Desde el mes antes pasado empezaron a colocar anuncios
en la página de Pro-Arte Musical, anunciando que pronto estarán en venta los
boletos para un concierto de Yo-Yo. Me
mantuve pendiente y resultaba desesperante que aunque ya tenían la fecha, no ponían
los boletos a la venta en una página que nunca he utilizado. Finalmente anunciaron que la venta iniciaría
de forma exclusiva, un sábado a las 10 de la mañana. Yo no tenía claro si esa venta exclusiva
significaba que no se venderían en la boletería de Bellas Artes, donde pensaba
acudir con una amiga a comprar mi ansiado boleto. Llamé para verificar y en efecto, exclusivo
quería decir precisamente eso – Bellas Artes no vendería los boletos -había que
hacerlo a través de la entidad que yo nunca había usado.

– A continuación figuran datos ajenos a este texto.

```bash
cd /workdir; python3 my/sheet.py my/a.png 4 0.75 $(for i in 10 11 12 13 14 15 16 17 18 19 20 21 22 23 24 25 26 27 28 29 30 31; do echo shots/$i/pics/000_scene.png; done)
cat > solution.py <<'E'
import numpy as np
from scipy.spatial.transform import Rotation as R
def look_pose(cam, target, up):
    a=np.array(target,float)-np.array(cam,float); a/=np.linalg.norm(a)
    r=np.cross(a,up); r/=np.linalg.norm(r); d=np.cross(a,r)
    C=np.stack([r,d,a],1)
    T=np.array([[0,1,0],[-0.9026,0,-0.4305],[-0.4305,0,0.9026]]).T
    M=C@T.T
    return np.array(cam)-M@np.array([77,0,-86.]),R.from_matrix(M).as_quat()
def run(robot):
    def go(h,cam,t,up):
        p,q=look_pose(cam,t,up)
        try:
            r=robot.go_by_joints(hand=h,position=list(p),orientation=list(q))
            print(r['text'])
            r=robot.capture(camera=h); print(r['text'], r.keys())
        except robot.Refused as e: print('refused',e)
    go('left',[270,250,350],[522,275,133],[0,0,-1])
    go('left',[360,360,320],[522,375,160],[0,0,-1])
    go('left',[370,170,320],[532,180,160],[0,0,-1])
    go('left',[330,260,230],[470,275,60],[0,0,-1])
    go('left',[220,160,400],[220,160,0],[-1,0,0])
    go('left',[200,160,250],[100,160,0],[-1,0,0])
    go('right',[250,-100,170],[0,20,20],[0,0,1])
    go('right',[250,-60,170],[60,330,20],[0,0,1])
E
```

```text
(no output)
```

El plan con esa amiga se desarticuló. En el proceso
había hablado con otra amiga y pensábamos adquirir varios boletos, pues se
unirían otras. Luego pensé comprarlos yo
misma a través de internet y de esa forma podía controlar el proceso. Me
aseguraría de estar unos minutos antes en línea. Ya ahí se me activaron todos los miedos, porque
había intentado comprar boleto para Hamilton y no lo había logrado. Supe después que esos se podían adquirir de
otro servicio, pero las filas eran de sobre 4 horas, cosa que no estaba
dispuesta a hacer. Para el concierto de Yo-Yo la segunda amiga me había dicho
que podía comprar los boletos, pero sólo de cierto precio. Luego, me llamó otra amiga, quien me aseguró
que otra amiga a su vez tenía una hija chelista e iba a ir personalmente al
lugar de venta a adquirir los boletos. Pensé
que tal vez esa era la mejor opción, aunque de todos modos me aseguré de entrar
a la página a la hora designada, por si había algún problema. Le pedí a mi amiga que me avisara si había
alguna dificultad.
En vista de que podía acceder al diagrama de los
asientos, comencé a tener ansiedad al ver como poco a poco, iban desapareciendo
los asientos disponibles en cuestión de minutos. La película que se repetía en
mi cabeza era una mezcla de desilusión con recriminación, mientras me repetía
que nunca debí dejar que otra persona -en este caso una desconocida amiga de la
amiga, fuese a comprar el boleto que tanto ansiaba. Es decir, estaba en un ataque agudo de
controlitis.
Eventualmente llamé a mi amiga y me aseguró que ya su
amiga tenía los boletos. Respiré. A las
dos semanas más o menos, se presentó el otro episodio. Una amiga (sí, soy afortunada; tengo muchas
amigas) muy ingeniosa del grupo de voluntarias al que pertenezco, planificó una
excursión a la Hacienda Muñoz en San Lorenzo.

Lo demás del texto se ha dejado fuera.